This week, a pipeline exploded in Beaver County destroying one home and forcing two dozen people to evacuate.
The Revolution Pipeline, owned by Energy Transfer Partners, was active for only a week before it blew up. It was built to send gas to another nearly completed pipeline, the Mariner East, which will carry natural gas liquids from the Pittsburgh area to Philadelphia.

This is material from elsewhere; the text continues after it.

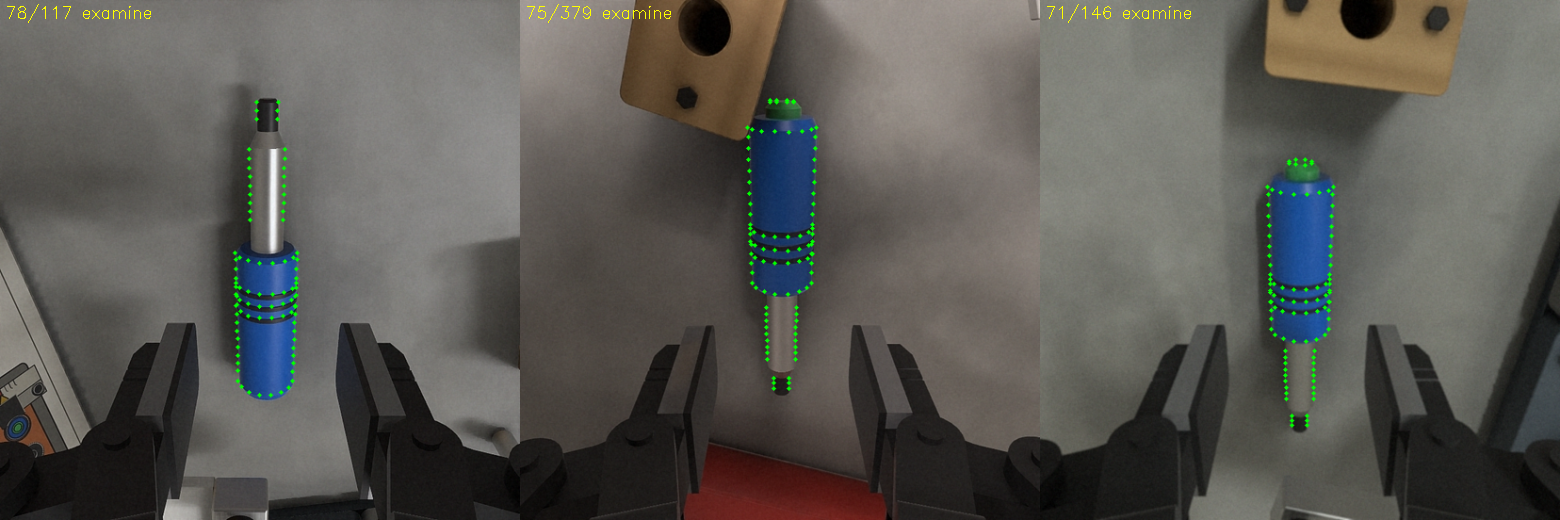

The Mariner East is being built by Sunoco Logistics. It’s had dozens of spills during construction, incurred millions of dollars in fines, and sparked protests from communities along its route. For StateImpact Pennsylvania’s Energy Explained podcast, Reid Frazier spoke with StateImpact reporters Susan Phillips and Jon Hurdle to help understand why this pipeline has been so controversial. Here’s some of that conversation:
Jon Hurdle: The drilling problems started pretty much as soon as they started constructing the pipeline in February of 2017. The main problem that the project has had is dozens and dozens of spills of what’s called drilling mud, which is a clay-based lubricant that the company uses. The Department of Environmental Protection (DEP) started to enforce these problems with drilling mud spills, and they started issuing notices of violation for these incidents, some of which spilled thousands of gallons of drilling mud into wetlands and waterways and private properties.
Reid Frazier: Drilling mud is non-toxic, so why would this be a problem for the environment?
Susan Phillips: Yeah, drilling mud is a bentonite clay. If it spills into a stream or a wetland, it sort of smothers a lot of the tiny aquatic life, those little bugs that fish feed on. And so it has an impact throughout the food chain of a stream or a wetland.
RF: What has the DEP done as a result of all these spills into the waters of the Commonwealth? I mean, their mandate is to protect these streams.
JH: One of the three shutdowns that Mariner East has experienced since it’s been under construction was in January 2018, and that lasted for about a month. And when it was lifted, the DEP fined Sonoco. So DEP said that it would take a very rigorous approach to Sonoco’s repeated violations and it has done so.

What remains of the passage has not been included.